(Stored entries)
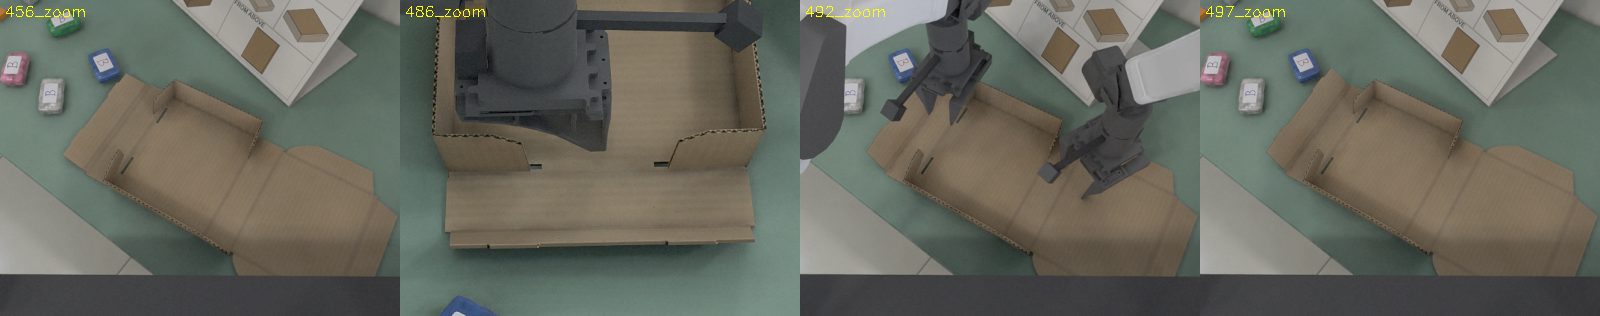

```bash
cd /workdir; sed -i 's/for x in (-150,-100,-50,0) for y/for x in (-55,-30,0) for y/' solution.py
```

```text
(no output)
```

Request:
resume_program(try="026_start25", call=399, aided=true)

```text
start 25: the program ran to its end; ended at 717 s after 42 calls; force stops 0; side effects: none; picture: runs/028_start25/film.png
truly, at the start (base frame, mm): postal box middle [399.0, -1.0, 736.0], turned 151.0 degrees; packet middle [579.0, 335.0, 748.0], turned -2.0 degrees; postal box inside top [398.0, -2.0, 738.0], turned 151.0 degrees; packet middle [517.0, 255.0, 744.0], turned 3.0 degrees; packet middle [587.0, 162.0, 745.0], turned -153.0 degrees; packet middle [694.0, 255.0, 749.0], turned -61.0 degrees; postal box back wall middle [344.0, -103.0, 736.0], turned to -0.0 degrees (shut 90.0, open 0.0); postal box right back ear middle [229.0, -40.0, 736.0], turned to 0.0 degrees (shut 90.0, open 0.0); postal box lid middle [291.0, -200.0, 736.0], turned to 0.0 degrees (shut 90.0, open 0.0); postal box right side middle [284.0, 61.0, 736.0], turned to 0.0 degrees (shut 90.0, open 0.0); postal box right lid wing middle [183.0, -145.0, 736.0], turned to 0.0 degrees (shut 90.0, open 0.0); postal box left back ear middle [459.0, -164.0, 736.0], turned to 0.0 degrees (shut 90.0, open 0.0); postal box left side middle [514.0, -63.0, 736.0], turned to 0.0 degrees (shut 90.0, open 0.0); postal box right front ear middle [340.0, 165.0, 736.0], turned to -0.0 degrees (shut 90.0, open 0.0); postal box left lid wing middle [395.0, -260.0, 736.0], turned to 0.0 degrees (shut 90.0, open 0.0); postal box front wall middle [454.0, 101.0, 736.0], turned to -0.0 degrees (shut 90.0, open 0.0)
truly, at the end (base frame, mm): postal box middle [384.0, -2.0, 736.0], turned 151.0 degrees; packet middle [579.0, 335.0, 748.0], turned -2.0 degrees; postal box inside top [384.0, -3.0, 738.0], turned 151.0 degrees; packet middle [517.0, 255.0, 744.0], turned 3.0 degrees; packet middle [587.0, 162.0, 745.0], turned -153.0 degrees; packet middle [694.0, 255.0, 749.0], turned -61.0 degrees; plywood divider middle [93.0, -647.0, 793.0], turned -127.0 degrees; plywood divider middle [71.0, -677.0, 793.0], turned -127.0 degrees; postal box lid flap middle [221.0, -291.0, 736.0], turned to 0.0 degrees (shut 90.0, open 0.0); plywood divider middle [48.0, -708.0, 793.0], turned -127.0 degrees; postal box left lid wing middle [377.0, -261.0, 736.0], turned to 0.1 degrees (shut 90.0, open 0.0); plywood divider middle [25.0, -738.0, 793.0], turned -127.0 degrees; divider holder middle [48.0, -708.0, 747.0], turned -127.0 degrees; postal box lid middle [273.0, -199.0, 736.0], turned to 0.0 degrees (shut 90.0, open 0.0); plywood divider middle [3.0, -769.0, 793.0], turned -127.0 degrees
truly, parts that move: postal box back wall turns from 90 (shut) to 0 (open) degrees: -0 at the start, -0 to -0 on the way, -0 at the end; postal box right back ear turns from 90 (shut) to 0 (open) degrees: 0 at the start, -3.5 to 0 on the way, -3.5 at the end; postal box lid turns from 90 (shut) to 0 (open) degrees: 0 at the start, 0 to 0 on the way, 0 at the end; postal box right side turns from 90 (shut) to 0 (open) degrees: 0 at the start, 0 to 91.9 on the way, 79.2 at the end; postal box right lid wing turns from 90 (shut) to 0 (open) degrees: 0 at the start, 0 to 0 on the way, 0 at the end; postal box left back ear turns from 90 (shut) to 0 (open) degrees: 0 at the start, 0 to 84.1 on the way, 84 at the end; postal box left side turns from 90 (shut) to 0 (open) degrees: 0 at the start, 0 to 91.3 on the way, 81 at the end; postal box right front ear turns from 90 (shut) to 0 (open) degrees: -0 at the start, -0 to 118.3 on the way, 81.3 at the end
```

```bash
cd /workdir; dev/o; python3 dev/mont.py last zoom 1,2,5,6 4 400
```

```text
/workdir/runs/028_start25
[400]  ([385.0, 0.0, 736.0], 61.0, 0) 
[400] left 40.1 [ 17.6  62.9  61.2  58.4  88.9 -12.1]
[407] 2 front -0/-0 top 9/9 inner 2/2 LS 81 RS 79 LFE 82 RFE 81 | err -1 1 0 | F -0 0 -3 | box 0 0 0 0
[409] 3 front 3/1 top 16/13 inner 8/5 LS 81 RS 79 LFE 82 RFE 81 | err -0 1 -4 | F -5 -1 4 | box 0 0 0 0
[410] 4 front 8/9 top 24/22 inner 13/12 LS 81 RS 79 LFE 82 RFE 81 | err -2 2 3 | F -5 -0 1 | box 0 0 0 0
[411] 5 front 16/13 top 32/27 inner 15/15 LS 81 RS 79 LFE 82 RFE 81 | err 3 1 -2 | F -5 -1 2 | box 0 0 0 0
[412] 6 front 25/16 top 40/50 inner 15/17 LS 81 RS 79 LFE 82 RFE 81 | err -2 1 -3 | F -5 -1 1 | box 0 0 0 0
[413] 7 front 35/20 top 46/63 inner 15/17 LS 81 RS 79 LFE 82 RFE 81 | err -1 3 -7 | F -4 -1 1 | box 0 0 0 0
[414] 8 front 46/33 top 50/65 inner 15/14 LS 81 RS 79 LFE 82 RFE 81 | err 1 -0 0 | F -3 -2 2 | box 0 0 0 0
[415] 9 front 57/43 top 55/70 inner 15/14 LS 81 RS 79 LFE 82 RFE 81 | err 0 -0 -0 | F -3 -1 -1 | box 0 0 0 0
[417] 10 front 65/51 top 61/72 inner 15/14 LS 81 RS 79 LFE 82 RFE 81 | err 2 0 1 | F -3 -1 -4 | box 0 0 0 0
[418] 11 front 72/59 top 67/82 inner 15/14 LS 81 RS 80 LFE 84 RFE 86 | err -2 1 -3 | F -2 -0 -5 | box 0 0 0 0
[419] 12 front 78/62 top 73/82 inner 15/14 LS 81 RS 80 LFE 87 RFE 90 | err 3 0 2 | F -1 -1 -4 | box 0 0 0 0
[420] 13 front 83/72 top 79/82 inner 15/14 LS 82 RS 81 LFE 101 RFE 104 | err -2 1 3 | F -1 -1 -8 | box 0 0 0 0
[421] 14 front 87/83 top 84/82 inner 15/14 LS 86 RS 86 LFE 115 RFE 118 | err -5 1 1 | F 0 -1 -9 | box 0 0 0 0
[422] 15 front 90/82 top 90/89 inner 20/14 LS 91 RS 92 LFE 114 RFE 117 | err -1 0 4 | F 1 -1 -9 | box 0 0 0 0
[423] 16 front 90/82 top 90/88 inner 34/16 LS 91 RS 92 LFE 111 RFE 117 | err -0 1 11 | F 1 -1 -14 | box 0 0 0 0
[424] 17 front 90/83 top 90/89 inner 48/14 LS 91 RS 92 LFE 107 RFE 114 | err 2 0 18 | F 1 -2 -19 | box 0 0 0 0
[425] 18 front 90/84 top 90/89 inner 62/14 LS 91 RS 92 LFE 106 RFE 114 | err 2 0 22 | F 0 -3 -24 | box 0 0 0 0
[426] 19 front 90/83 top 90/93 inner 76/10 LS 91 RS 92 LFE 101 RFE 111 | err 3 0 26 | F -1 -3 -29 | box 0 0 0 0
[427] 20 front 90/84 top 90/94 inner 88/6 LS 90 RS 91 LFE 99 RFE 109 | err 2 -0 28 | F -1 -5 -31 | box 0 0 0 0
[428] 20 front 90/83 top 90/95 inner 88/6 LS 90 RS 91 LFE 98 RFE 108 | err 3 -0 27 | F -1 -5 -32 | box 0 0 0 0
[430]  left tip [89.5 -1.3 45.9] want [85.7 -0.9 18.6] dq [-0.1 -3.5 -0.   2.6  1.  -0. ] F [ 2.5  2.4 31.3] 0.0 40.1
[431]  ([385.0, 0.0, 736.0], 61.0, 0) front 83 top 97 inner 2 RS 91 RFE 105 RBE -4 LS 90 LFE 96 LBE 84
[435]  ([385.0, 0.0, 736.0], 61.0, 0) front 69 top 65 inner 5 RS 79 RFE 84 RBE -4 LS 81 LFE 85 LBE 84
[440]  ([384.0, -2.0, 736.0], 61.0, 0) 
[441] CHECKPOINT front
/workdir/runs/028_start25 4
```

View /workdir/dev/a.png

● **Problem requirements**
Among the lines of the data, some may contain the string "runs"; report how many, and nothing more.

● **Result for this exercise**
3